Is it wrong to say that Density Functional means that Electron Density is a function of the orbitals (wave function) of all electrons in 3 dimensions, if so, why ?
Answer
In general, a functional $F$ is a mapping from an arbitrary set $\mathcal{X}$ of functions to the set of complex numbers $\mathbb{C}$ or the set of real numbers $\mathbb{R}$: $$ F : \mathcal{X} \mapsto \mathbb{R}. $$ or $$ F : \mathcal{X} \mapsto \mathbb{C}. $$
For example, if you consider $\mathcal{X}$ as the set of polynomials with real coefficients, you can define a functional $F$ as $$ F[f] = \int_0^1f(x)\,dx $$ i.e. your functional $F$ takes a polynomial function $f\in\mathcal{X}$ (for example $f(x)=3x+1/2$) as an argument and returns a scalar (2 for $f(x)=3x+1/2$, as you can easily verify).

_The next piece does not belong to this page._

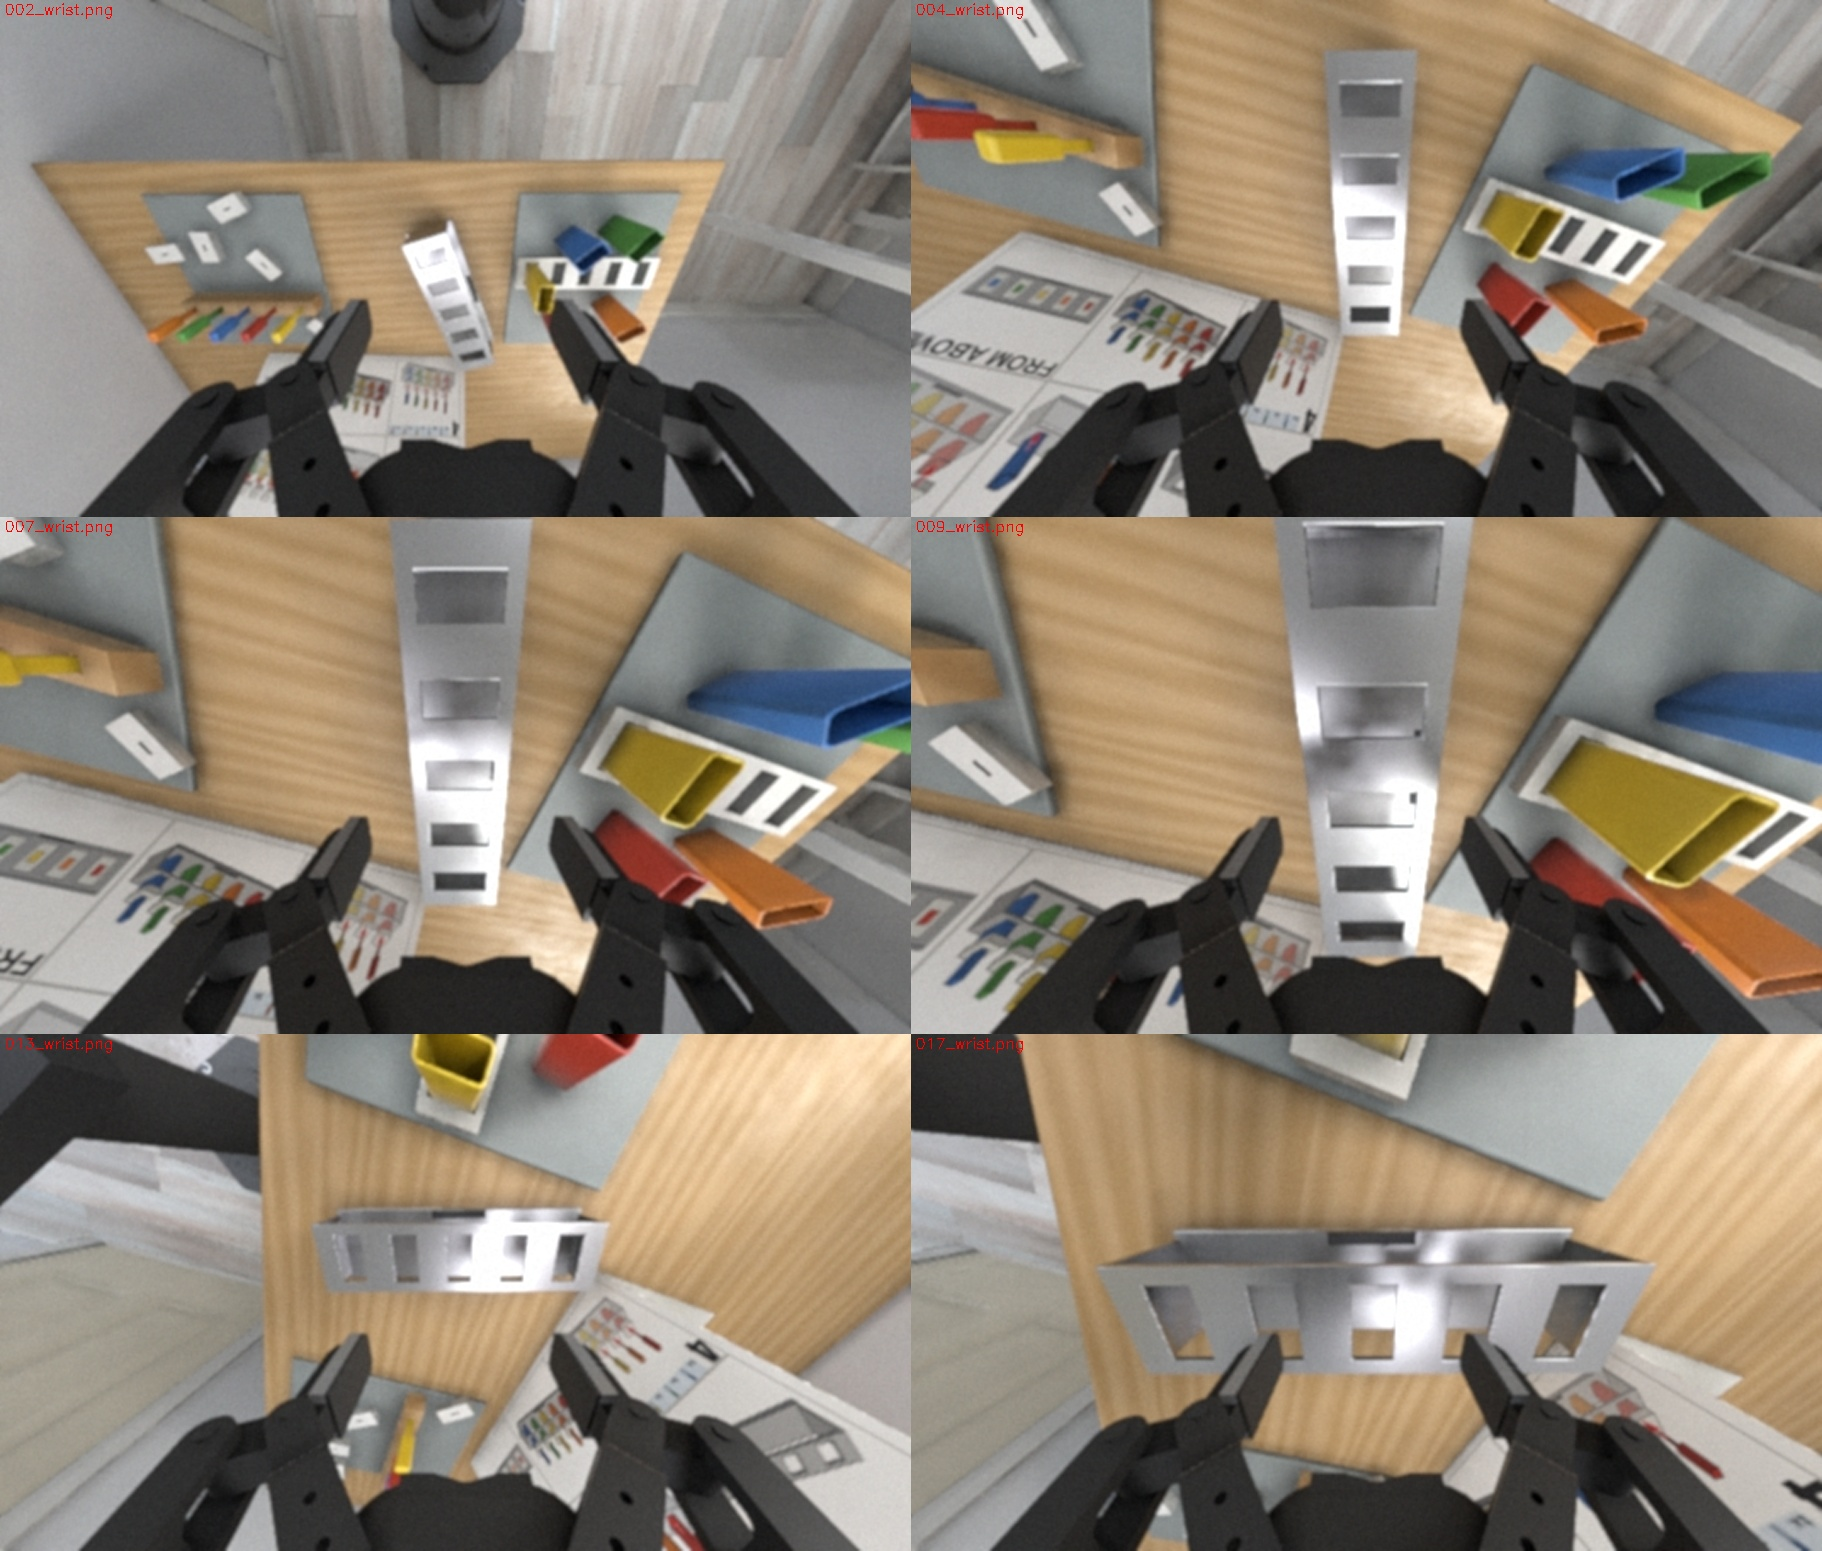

A density functional is simply a functional $F[f]$ where the argument $f$ is the electron density $\rho(\vec{r})$ (i.e. a density functional is a functional of the electron density). For example Hohenberg and Kohn showed that the energy $\epsilon$ of a quantum system is a functional of the density $$ \epsilon=E[\rho] $$ This means that when you plug the electron density of your system $\rho(\vec{r})$ into the energy functional $E[\rho]$ you get a number $\epsilon$, which is the energy of your system. The whole energy functional is not known explicitly, but some of its components are known. For example for the external potential energy we have $$ V[\rho] = \int v(\vec{r})\rho(\vec{r})d\vec{r} $$ and for the Coulomb interaction between electrons we have $$ J[\rho] = \frac{1}{2}\iint \frac{\rho(\vec{r})\rho(\vec{r}')}{|\vec{r}-\vec{r}'|}\,d\vec{r}d\vec{r}' $$ which are clearly functionals of the electron density.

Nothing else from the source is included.